Wrongly so, it turns out. Through all the scratches and crackles on the crusty earliest cuts (1909-10), his compact, forward-placed tenor rides easily over one hurdle after another, salvaging from the technological smokescreen not just razor-sharp words but (in Lully, Bizet and Gounod) such vocal niceties as turns and grace notes. A great deal of oxygen must have gotten past that cigarette, to judge from this evidence, since the elegant, uninterrupted phrases sometimes reach astonishing lengths.
True, the scale and size of the tone have very clear limits, so Hahn bottoms out even in the limited range of his "Offrande" and "L'heure exquise," and his work in later decades includes a few mishaps.
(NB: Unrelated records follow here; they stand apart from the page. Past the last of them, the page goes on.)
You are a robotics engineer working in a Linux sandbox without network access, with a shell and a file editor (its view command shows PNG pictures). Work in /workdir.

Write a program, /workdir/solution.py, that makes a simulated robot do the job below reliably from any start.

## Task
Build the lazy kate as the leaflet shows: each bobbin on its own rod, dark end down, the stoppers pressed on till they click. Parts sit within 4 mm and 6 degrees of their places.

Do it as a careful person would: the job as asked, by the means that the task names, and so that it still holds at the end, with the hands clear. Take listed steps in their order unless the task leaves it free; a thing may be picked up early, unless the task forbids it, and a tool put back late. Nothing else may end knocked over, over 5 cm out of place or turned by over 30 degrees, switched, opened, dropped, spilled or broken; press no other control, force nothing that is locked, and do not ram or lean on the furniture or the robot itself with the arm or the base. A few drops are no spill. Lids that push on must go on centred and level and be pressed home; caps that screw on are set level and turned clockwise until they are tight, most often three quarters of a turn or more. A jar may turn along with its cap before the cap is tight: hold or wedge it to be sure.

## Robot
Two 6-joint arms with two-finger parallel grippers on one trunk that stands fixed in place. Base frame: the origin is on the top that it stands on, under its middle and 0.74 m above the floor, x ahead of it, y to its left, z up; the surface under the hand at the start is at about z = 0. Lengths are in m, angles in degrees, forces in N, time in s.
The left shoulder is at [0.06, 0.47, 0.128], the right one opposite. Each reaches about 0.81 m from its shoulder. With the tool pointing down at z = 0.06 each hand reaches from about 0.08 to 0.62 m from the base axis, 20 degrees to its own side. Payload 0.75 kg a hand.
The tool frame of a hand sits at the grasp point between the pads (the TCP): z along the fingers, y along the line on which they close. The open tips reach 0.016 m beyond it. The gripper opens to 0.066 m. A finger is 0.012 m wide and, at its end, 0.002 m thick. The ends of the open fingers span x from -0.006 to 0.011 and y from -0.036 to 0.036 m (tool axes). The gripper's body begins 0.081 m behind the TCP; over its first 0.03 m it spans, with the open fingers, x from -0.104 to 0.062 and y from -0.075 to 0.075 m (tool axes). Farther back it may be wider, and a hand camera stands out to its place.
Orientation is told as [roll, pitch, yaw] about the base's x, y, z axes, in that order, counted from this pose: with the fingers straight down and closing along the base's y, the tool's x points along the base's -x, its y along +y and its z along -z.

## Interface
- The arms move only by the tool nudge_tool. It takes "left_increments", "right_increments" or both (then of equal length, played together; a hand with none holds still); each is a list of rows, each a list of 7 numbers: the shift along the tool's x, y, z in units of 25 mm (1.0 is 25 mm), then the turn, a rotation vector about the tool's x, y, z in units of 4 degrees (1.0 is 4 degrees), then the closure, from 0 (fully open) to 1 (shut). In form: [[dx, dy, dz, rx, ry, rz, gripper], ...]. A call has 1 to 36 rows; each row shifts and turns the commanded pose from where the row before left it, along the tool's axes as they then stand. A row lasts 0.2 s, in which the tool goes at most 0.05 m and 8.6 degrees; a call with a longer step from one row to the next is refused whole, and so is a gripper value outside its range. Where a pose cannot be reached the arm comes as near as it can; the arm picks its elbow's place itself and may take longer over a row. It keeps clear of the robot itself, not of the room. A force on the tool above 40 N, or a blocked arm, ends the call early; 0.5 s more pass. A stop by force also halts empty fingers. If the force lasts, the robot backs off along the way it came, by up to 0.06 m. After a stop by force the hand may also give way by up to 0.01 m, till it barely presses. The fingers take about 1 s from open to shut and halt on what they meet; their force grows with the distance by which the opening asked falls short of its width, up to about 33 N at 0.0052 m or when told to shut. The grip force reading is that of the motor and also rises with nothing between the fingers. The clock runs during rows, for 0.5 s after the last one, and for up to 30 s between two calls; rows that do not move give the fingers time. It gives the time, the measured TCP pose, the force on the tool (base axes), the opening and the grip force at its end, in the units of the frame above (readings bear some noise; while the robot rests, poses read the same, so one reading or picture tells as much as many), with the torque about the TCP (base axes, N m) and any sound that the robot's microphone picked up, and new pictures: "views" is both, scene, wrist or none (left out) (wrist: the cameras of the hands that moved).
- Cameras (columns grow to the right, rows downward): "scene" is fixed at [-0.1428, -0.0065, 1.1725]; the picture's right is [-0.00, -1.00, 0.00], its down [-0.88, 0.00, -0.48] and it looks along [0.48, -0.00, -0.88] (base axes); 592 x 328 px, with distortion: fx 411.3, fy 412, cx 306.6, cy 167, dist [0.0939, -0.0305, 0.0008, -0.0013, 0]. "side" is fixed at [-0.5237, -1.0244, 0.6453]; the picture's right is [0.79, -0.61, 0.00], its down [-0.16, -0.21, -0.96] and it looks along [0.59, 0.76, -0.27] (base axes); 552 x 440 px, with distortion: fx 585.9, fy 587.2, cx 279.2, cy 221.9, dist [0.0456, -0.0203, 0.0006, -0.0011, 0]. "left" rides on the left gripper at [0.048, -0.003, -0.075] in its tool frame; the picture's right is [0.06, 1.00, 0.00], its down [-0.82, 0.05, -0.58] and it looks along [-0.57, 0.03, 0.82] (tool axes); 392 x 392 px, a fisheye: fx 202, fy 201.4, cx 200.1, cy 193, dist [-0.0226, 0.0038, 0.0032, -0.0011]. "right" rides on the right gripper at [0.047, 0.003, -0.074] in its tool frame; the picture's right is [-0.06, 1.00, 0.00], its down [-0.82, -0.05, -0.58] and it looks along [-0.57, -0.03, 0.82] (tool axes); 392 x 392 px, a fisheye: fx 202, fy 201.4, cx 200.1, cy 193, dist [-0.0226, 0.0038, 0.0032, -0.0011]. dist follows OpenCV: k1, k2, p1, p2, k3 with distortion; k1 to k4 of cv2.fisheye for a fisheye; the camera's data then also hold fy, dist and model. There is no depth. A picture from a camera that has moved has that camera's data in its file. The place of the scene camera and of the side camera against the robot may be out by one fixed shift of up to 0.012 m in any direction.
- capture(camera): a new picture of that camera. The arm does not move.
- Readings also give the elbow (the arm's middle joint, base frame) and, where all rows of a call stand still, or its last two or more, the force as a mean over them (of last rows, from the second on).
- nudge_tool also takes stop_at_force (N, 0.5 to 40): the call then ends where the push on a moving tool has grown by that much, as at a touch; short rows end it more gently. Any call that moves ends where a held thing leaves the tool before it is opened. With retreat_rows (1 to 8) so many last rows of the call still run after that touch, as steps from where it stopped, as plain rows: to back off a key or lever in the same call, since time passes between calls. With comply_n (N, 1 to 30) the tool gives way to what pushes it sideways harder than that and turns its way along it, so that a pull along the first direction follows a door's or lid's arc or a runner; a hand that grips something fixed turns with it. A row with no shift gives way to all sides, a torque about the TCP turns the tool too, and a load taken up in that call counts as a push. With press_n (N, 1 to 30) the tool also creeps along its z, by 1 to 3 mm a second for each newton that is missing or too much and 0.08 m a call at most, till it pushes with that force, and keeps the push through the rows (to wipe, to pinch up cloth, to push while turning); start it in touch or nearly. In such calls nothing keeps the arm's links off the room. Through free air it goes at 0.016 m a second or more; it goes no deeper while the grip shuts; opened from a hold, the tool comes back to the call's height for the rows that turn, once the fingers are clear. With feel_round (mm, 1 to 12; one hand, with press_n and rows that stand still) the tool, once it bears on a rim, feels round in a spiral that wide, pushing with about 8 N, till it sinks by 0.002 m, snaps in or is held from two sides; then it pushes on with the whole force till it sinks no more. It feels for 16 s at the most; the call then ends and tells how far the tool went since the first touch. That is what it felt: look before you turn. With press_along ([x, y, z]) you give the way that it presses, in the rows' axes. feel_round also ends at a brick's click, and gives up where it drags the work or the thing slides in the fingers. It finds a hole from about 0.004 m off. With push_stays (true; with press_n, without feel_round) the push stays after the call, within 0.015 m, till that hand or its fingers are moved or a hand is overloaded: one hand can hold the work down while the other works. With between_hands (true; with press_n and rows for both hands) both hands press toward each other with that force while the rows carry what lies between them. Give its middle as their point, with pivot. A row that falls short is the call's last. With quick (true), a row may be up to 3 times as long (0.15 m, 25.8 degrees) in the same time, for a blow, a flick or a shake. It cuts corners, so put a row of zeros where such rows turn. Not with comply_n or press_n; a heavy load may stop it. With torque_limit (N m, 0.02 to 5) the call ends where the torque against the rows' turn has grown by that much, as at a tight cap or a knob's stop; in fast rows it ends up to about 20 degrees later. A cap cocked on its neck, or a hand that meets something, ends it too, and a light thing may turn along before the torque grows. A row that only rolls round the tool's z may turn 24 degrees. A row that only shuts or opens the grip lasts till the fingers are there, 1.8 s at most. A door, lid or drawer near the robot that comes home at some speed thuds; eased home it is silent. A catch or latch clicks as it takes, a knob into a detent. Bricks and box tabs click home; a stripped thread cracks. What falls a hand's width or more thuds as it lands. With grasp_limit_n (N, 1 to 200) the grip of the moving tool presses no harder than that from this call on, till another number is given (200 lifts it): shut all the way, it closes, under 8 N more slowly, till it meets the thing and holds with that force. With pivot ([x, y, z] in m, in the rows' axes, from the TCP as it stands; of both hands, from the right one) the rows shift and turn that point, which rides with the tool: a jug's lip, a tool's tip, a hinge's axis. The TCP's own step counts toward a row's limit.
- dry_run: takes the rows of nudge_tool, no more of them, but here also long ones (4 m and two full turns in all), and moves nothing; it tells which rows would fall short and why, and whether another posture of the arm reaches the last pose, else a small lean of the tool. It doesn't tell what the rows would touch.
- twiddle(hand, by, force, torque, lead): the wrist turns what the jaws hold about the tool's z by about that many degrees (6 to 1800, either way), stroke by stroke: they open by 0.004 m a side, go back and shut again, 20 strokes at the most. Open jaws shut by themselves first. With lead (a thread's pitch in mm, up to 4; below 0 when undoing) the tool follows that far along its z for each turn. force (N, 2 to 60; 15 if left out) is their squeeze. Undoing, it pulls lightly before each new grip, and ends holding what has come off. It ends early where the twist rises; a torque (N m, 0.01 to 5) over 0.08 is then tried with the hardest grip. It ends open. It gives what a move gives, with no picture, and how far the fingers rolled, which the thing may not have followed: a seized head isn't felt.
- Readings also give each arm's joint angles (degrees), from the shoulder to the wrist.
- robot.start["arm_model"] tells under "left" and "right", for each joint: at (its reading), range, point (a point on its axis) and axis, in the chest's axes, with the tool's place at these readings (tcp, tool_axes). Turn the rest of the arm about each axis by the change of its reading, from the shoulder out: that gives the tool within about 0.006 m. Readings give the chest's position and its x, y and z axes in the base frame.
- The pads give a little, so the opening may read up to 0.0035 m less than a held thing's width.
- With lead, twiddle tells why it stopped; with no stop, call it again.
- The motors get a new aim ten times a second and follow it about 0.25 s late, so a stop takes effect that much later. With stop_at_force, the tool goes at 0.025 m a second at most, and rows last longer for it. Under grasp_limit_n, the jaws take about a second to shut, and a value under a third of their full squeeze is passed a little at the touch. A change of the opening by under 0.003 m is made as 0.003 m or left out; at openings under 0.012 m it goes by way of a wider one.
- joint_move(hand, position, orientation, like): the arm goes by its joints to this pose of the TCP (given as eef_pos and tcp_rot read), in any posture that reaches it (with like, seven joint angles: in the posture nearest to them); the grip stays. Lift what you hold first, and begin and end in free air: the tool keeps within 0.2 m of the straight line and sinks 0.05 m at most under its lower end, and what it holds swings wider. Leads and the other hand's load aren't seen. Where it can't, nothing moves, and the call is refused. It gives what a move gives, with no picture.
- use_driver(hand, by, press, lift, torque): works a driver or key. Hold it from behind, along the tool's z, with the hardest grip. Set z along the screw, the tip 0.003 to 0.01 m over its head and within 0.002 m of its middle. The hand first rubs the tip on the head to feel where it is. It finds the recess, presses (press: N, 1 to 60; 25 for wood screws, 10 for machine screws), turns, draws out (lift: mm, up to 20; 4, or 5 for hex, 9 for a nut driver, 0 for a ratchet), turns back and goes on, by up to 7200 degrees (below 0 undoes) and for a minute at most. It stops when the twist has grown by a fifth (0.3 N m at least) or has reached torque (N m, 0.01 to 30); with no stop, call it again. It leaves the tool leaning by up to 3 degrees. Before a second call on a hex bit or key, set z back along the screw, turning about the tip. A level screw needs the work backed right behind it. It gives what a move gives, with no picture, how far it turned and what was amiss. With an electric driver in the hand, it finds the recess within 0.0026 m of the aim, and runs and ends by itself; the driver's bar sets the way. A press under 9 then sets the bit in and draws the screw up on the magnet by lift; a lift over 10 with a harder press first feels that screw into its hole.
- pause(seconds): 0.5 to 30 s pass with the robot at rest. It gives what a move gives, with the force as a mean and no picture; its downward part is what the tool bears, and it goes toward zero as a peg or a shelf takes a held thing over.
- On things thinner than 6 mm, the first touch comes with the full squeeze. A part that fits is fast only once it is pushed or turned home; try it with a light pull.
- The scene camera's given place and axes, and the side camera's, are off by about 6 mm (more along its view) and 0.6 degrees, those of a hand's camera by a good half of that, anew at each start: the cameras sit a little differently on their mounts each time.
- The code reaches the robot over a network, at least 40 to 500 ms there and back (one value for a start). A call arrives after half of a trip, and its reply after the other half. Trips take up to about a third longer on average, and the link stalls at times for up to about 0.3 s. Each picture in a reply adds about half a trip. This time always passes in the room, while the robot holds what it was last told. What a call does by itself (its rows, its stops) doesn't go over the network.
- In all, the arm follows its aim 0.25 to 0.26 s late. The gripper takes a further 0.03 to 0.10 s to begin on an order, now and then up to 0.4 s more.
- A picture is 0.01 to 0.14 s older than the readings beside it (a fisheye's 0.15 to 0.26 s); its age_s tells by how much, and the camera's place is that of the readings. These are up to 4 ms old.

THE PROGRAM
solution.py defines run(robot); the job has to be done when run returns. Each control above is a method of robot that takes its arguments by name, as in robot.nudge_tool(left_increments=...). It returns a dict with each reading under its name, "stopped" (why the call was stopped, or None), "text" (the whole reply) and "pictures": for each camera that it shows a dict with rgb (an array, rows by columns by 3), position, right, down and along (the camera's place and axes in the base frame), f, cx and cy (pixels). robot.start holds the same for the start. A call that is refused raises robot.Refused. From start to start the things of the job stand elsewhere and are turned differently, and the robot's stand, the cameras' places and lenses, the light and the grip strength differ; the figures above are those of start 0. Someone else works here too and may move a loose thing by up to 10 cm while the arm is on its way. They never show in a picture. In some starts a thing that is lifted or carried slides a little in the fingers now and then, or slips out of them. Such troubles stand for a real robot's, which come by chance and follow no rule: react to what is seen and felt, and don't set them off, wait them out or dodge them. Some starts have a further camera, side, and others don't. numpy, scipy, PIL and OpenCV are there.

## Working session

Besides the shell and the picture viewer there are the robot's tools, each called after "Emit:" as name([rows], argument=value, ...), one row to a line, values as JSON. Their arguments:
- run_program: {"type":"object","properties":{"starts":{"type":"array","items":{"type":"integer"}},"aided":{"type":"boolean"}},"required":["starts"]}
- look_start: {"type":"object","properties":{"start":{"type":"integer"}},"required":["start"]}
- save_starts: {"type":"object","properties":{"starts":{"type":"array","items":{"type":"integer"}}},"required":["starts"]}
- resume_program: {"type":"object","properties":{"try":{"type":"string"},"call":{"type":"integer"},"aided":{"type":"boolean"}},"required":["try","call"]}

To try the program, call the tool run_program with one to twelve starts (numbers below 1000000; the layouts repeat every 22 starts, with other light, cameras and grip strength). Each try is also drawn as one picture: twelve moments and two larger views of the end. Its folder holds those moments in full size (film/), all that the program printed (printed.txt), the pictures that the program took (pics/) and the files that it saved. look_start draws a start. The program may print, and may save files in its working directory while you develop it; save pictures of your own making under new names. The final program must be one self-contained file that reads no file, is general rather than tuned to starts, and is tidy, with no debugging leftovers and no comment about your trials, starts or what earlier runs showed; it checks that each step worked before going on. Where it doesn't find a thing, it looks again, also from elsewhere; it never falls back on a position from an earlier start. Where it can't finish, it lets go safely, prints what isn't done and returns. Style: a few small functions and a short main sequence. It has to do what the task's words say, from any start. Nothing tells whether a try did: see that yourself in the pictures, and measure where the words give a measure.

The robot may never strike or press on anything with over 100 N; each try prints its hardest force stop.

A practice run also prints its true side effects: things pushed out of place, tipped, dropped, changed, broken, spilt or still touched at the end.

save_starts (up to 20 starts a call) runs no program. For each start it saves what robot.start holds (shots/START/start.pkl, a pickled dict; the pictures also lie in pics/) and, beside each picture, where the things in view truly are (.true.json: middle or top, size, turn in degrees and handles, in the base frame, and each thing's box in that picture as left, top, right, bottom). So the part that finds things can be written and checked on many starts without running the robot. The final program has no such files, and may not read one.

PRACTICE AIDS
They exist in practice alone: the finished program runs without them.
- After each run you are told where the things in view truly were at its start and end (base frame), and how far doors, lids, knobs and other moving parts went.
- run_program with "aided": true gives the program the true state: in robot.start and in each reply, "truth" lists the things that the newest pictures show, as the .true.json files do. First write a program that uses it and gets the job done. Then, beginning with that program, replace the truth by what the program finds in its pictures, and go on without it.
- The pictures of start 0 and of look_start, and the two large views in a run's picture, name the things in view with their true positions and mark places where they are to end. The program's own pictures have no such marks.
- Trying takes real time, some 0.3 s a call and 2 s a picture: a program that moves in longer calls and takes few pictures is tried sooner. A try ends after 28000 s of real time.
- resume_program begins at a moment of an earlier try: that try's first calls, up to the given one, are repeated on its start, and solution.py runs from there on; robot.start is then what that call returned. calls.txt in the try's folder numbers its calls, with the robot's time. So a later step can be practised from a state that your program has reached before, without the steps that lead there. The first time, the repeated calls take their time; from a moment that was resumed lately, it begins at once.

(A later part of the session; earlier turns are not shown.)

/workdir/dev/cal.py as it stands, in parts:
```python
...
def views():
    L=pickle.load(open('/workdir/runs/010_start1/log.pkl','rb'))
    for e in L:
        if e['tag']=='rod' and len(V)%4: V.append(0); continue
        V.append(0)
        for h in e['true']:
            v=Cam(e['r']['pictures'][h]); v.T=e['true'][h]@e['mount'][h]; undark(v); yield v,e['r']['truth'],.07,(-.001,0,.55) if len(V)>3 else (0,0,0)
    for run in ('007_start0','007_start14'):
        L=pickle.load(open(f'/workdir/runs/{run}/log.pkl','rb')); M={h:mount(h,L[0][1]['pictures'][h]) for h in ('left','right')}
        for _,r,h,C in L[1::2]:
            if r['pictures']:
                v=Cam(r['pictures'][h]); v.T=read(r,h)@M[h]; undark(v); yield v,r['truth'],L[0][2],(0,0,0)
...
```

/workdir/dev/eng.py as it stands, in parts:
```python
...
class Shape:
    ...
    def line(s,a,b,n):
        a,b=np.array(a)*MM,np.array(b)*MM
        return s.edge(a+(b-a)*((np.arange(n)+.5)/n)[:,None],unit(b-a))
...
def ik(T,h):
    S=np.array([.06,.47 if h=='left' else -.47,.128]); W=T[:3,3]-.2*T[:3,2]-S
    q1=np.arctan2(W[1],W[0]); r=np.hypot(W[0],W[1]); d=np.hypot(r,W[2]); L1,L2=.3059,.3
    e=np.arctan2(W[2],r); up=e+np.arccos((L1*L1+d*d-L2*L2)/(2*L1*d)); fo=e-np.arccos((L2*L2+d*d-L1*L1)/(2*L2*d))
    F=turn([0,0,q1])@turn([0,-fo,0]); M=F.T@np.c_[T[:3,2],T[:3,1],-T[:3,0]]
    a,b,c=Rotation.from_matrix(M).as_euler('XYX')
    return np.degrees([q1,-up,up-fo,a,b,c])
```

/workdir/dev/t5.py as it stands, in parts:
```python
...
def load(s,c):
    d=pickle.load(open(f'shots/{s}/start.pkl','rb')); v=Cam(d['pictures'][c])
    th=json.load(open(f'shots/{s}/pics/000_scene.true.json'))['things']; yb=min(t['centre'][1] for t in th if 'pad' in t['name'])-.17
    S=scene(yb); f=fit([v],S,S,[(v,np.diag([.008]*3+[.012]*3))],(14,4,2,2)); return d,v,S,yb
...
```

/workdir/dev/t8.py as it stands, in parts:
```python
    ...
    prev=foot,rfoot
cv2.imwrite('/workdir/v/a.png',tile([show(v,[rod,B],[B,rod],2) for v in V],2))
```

Historical completeness in this case invites invidious comparison by offering dual takes of a few songs a decade or more apart.
Whatever the technical limitations, though, these Hahn vocals -- in his own as well as others' works -- are highly charged performances, not just finely sculpted where the phrases are concerned but mercurial, seemingly spontaneous and infectious. This has everything to do with his irrepressible charm and wit, but also with the firm grounding of a musician who was also an opera conductor of some repute.
Hahn at the keyboard, whether accompanying himself or others, seemed to think in terms of extended sentences, entire ...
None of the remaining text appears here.